Synopses & Reviews
When I began this trip, I had jetted to the Best Western in Santa Cruz, California, to learn the secrets of sexual ecstasy. For a little over four years, I confronted dualities, and they confronted me. Hinduism versus Islam. East versus West. Male energy versus female. True spirituality versus false opportunism. I had to choose the values with which I wanted to live.
Tantrika tells the compelling story of a woman whose world travels and spiritual journey bring her face-to-face with the most fundamental dichotomy of her identity. Born in India and raised in the foothills of West Virginia, Nomani moves away from her Muslim upbringing to pursue the Hindu and Buddhist path of divine love.

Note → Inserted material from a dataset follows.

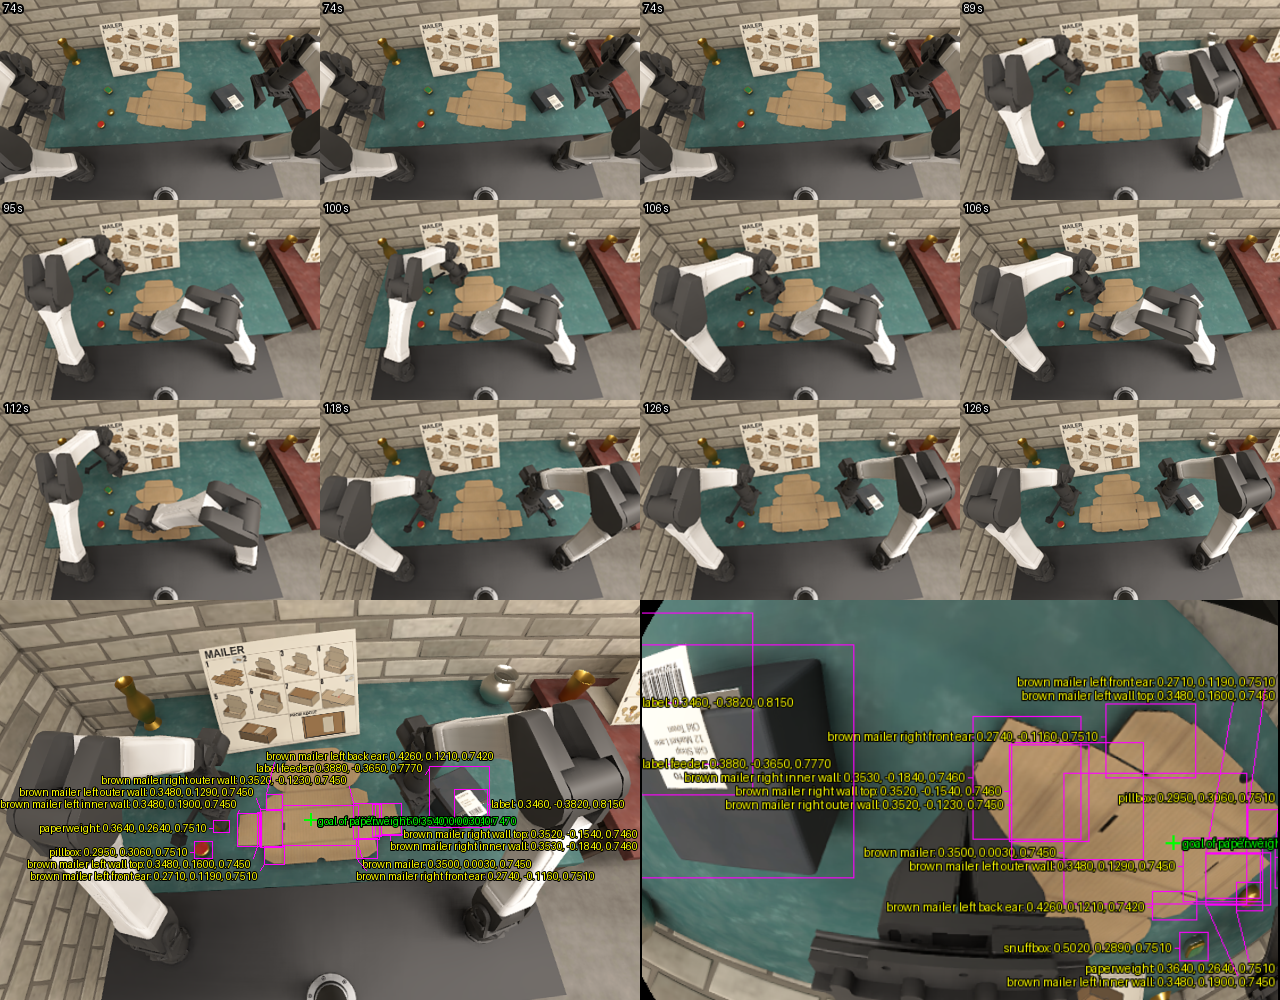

What began as a professional assignment for the Wall Street Journal to write about Americas hottest new fad, Tantra, became a very personal odyssey. While Tantra is popularly conceived as an ancient form of yoga or as "sacred sex," the author's Muslim parents warn her it is a cult of black magic. In her search for the full story, Nomani travels from Santa Cruz to the feet of the Dalai Lama in Northern India, from meditation caves in Thailand to the homes of orthodox Muslims in Pakistan. Nomani's journey through the geography of her own spiritual conflict is a journey of self-discovery, of reconciling her Hindu ancestry and Muslim upbringing. She confronts darkness in ways she could never have imagined, but ultimately finds the path of the divine within herself and all women -- all "tantrikas."
Review
"While Nomani is a talented writer and has strong material to work with, her memoir frequently loses focus. It staggers between a search for identity and a search for Tantra teachings and ultimately doesn't satisfy either theme." Publishers Weekly
Review
"This book is about true discovery....It's about crossing borders of a troubled world with eyes and heart wide open." Ron Suskind, Pulitzer-Prize winning author of A Hope in the Unseen
Review
"Who is Asra? Who should she become? These are the questions that animate the spiritual and romantic quest of Tantrika. A Muslim, born in India and fascinated by Hindu teachings, raised in West Virginia and making a career as a freewheeling American foreign correspondent, Nomani writes with searing honesty about journeys of the body and soul. By the end of her travels, she will have tasted the bitter poisons of betrayal and the bliss of hope reborn." Geraldine Brooks, author of Nine Parts of Desire: The Hidden World of Islamic Women
Review
"Nomani blazes new trails through South Asia, where body and soul first became a philosophy. The heart of her book is a Hindu/Buddhist/Muslim world you never knew existed. This is a writer open to complex emotions, whose gifts for description and spiritual candor bring beauty and truth together in new ways. The writing is quick and lush; the structure is solid. Nomani not only cuts to the chase; she is the chase." Michael Wolfe, author of One Thousand Roads to Mecca
Review
"Asra takes the reader along on a journey aiming at crossing both physical and spiritual boundaries. Tapping the infinite wisdom of her ancestry, she becomes an Alice in Wonderland struggling to define self-identity in a world where the rules are constantly changing. The result is a fascinatingly honest book." Mariane Pearl, author of A Mighty Heart: The Brave Life and Death of My Husband Danny Pearl
About the Author
Asra Q. Nomani, a Wall Street Journal correspondent, has also written about the war in Afghanistan for Salon. A Muslim born in India, Nomani grew up in Morgantown, West Virginia, where her father helped start the city's only mosque. At eighteen, she traveled to visit relatives in Pakistan to learn more about her religion and culture, a desire she continued through her work as a journalist and in writing this book. She is currently working on The Daughters of Hajira, a book about her pilgrimage to Mecca. Nomani lives in Morgantown, West Virginia with her family and infant son, Shibli.